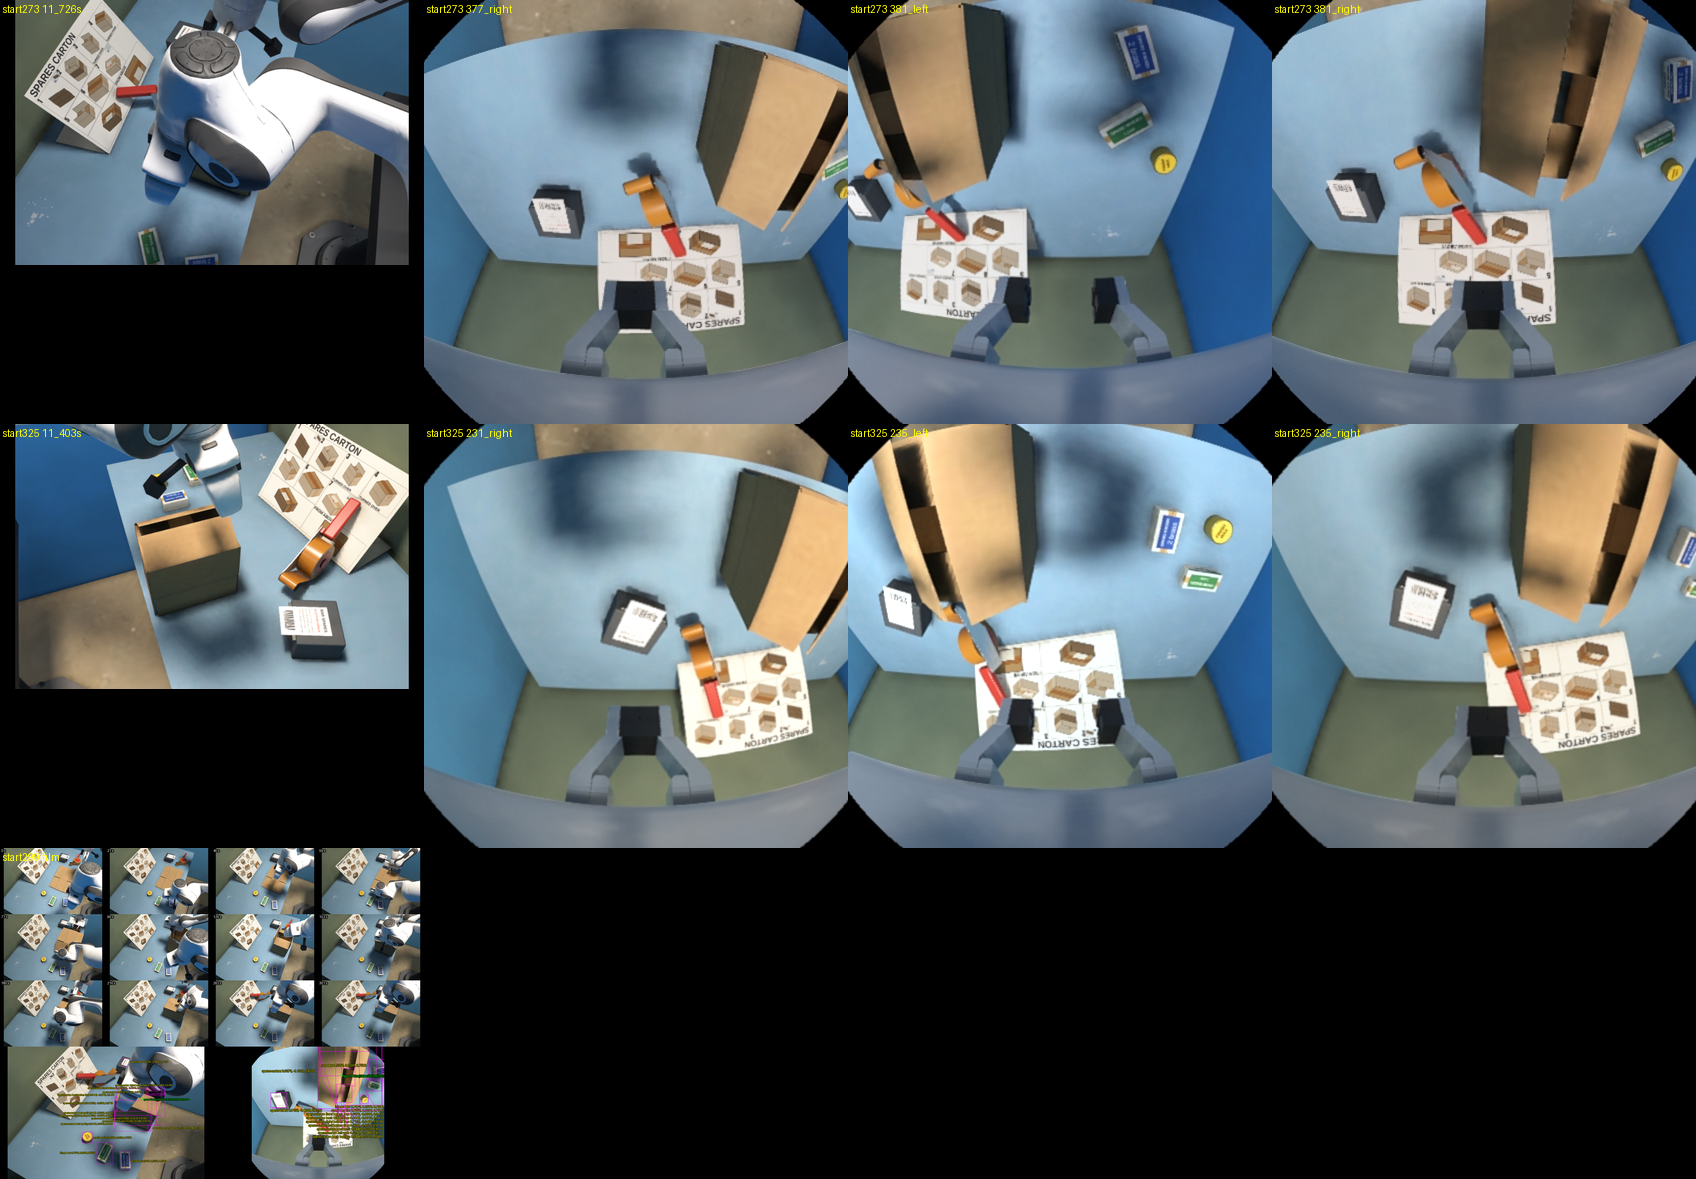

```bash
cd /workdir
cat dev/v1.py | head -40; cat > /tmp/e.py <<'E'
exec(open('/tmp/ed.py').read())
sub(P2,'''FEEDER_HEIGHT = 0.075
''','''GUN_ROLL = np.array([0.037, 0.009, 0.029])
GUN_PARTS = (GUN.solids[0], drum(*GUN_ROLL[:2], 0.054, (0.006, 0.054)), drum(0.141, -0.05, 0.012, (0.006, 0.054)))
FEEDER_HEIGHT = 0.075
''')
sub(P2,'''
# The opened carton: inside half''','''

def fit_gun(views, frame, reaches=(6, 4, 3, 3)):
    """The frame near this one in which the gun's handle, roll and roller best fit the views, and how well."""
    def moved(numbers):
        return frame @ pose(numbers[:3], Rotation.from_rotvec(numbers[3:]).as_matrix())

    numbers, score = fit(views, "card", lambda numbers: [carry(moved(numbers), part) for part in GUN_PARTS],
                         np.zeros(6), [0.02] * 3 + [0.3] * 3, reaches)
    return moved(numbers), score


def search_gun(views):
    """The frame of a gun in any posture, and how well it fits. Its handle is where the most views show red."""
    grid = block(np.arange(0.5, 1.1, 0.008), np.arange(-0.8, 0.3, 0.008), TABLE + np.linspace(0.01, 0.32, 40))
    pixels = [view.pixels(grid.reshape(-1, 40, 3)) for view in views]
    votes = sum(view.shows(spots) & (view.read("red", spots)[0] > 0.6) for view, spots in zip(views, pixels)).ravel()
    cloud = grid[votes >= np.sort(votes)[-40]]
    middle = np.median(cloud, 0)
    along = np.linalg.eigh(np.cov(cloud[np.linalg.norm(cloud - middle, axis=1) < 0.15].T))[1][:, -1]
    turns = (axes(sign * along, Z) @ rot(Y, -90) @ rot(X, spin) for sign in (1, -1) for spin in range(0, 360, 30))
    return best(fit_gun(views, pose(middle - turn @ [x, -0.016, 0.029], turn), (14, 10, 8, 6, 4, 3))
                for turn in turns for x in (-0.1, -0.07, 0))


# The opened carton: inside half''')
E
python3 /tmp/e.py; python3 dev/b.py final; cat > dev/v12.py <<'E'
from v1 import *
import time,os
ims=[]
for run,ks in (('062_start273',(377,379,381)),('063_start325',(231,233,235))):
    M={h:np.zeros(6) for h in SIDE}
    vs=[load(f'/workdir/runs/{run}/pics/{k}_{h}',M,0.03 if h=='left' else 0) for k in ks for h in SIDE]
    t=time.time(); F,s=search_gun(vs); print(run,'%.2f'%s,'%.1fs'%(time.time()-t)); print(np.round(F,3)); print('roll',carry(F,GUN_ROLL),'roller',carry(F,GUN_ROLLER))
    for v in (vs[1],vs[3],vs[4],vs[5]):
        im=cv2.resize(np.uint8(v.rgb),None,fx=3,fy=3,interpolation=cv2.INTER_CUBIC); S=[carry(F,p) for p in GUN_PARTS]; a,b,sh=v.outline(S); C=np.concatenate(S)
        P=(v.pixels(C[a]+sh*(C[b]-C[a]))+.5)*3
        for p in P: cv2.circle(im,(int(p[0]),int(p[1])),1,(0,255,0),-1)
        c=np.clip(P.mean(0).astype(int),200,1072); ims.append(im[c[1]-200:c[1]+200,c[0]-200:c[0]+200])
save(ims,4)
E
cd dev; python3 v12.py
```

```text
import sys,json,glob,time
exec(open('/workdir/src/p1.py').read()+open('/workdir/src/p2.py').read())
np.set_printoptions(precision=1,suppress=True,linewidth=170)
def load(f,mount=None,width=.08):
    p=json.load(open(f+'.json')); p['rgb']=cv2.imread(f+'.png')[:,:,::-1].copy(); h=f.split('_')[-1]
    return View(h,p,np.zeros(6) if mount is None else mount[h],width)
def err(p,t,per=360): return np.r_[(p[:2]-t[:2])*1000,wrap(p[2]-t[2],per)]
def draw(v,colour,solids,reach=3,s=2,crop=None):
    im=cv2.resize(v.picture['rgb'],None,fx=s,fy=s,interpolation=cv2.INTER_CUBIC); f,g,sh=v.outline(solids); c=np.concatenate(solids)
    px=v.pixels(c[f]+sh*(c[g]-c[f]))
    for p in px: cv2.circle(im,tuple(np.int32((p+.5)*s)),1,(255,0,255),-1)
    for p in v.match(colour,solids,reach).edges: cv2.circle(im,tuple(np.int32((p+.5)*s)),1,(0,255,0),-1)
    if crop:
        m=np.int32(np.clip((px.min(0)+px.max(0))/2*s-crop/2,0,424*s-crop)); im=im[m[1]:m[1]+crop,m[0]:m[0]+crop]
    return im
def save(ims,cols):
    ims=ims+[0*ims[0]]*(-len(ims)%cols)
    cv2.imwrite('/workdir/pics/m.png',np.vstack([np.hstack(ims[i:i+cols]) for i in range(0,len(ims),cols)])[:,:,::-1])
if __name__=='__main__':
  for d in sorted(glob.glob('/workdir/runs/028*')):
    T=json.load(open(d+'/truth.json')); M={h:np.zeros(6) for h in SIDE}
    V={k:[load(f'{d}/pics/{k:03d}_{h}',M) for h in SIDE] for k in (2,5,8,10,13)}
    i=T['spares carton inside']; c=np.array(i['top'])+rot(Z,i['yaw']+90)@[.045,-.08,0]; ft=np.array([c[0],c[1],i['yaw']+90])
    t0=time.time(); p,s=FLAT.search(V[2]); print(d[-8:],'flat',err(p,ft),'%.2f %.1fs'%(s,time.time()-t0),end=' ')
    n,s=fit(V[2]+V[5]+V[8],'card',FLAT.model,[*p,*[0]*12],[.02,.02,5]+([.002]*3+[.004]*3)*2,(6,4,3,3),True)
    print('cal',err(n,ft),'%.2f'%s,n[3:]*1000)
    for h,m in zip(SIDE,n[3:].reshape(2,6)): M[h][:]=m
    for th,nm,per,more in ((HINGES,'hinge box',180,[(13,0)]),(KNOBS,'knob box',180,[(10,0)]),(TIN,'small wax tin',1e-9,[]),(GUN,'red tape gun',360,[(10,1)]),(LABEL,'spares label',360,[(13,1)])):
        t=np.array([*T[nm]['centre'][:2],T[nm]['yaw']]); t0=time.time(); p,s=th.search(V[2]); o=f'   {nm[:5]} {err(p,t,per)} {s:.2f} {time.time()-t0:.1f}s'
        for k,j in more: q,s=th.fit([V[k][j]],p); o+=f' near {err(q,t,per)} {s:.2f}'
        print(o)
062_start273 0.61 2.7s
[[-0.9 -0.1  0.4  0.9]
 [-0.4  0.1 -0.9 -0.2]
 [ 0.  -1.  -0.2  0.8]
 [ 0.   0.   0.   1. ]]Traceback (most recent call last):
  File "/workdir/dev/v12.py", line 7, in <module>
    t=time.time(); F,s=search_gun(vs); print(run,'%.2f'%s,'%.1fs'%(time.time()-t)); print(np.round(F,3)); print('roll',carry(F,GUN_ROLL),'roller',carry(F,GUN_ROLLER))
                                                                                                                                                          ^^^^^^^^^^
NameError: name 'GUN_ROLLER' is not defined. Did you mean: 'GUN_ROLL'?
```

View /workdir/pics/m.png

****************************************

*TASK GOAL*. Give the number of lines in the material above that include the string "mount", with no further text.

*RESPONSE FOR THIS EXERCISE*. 2